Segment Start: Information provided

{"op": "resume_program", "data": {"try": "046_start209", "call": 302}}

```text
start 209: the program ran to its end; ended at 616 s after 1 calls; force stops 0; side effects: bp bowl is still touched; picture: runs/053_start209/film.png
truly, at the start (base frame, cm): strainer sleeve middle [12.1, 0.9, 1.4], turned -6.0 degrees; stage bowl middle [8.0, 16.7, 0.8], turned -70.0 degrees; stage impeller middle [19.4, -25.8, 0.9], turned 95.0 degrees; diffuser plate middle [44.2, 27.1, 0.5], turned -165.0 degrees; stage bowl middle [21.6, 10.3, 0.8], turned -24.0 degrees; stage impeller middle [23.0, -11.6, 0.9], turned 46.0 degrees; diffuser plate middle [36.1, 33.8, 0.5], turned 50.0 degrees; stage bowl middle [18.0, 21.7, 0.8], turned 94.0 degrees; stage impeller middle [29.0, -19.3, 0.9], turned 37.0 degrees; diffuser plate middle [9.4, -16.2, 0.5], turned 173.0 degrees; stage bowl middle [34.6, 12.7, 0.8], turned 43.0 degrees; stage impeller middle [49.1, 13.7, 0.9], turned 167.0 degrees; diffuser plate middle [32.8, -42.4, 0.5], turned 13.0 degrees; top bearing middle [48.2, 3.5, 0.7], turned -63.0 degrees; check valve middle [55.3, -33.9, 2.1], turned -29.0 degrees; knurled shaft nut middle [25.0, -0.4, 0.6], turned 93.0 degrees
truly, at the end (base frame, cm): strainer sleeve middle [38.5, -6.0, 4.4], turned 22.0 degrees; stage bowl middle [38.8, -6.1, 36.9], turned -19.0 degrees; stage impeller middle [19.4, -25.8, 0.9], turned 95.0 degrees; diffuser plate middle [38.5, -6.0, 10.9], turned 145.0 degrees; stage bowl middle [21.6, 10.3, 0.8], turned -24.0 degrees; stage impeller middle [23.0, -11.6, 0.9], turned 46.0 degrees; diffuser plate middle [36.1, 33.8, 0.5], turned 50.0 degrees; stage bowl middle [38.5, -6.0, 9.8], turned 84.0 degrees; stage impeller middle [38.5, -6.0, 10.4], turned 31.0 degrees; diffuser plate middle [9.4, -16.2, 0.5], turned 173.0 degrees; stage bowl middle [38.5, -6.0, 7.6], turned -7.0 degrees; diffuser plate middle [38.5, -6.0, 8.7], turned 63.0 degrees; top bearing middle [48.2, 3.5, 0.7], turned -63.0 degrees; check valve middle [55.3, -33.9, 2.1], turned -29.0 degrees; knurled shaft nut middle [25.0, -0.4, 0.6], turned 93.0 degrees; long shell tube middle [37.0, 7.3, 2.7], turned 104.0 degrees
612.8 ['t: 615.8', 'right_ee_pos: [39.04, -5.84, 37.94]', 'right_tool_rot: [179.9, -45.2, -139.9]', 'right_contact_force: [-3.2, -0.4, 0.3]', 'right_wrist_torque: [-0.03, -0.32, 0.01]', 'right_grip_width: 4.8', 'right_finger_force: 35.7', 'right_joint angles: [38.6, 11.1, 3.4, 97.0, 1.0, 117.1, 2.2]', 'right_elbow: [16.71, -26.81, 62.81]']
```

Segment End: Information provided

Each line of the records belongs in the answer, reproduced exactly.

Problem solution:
{"op": "resume_program", "data": {"try": "046_start209", "call": 302}}

```text
start 209: the program ran to its end; ended at 616 s after 1 calls; force stops 0; side effects: bp bowl is still touched; picture: runs/053_start209/film.png
truly, at the start (base frame, cm): strainer sleeve middle [12.1, 0.9, 1.4], turned -6.0 degrees; stage bowl middle [8.0, 16.7, 0.8], turned -70.0 degrees; stage impeller middle [19.4, -25.8, 0.9], turned 95.0 degrees; diffuser plate middle [44.2, 27.1, 0.5], turned -165.0 degrees; stage bowl middle [21.6, 10.3, 0.8], turned -24.0 degrees; stage impeller middle [23.0, -11.6, 0.9], turned 46.0 degrees; diffuser plate middle [36.1, 33.8, 0.5], turned 50.0 degrees; stage bowl middle [18.0, 21.7, 0.8], turned 94.0 degrees; stage impeller middle [29.0, -19.3, 0.9], turned 37.0 degrees; diffuser plate middle [9.4, -16.2, 0.5], turned 173.0 degrees; stage bowl middle [34.6, 12.7, 0.8], turned 43.0 degrees; stage impeller middle [49.1, 13.7, 0.9], turned 167.0 degrees; diffuser plate middle [32.8, -42.4, 0.5], turned 13.0 degrees; top bearing middle [48.2, 3.5, 0.7], turned -63.0 degrees; check valve middle [55.3, -33.9, 2.1], turned -29.0 degrees; knurled shaft nut middle [25.0, -0.4, 0.6], turned 93.0 degrees
truly, at the end (base frame, cm): strainer sleeve middle [38.5, -6.0, 4.4], turned 22.0 degrees; stage bowl middle [38.8, -6.1, 36.9], turned -19.0 degrees; stage impeller middle [19.4, -25.8, 0.9], turned 95.0 degrees; diffuser plate middle [38.5, -6.0, 10.9], turned 145.0 degrees; stage bowl middle [21.6, 10.3, 0.8], turned -24.0 degrees; stage impeller middle [23.0, -11.6, 0.9], turned 46.0 degrees; diffuser plate middle [36.1, 33.8, 0.5], turned 50.0 degrees; stage bowl middle [38.5, -6.0, 9.8], turned 84.0 degrees; stage impeller middle [38.5, -6.0, 10.4], turned 31.0 degrees; diffuser plate middle [9.4, -16.2, 0.5], turned 173.0 degrees; stage bowl middle [38.5, -6.0, 7.6], turned -7.0 degrees; diffuser plate middle [38.5, -6.0, 8.7], turned 63.0 degrees; top bearing middle [48.2, 3.5, 0.7], turned -63.0 degrees; check valve middle [55.3, -33.9, 2.1], turned -29.0 degrees; knurled shaft nut middle [25.0, -0.4, 0.6], turned 93.0 degrees; long shell tube middle [37.0, 7.3, 2.7], turned 104.0 degrees
612.8 ['t: 615.8', 'right_ee_pos: [39.04, -5.84, 37.94]', 'right_tool_rot: [179.9, -45.2, -139.9]', 'right_contact_force: [-3.2, -0.4, 0.3]', 'right_wrist_torque: [-0.03, -0.32, 0.01]', 'right_grip_width: 4.8', 'right_finger_force: 35.7', 'right_joint angles: [38.6, 11.1, 3.4, 97.0, 1.0, 117.1, 2.2]', 'right_elbow: [16.71, -26.81, 62.81]']
```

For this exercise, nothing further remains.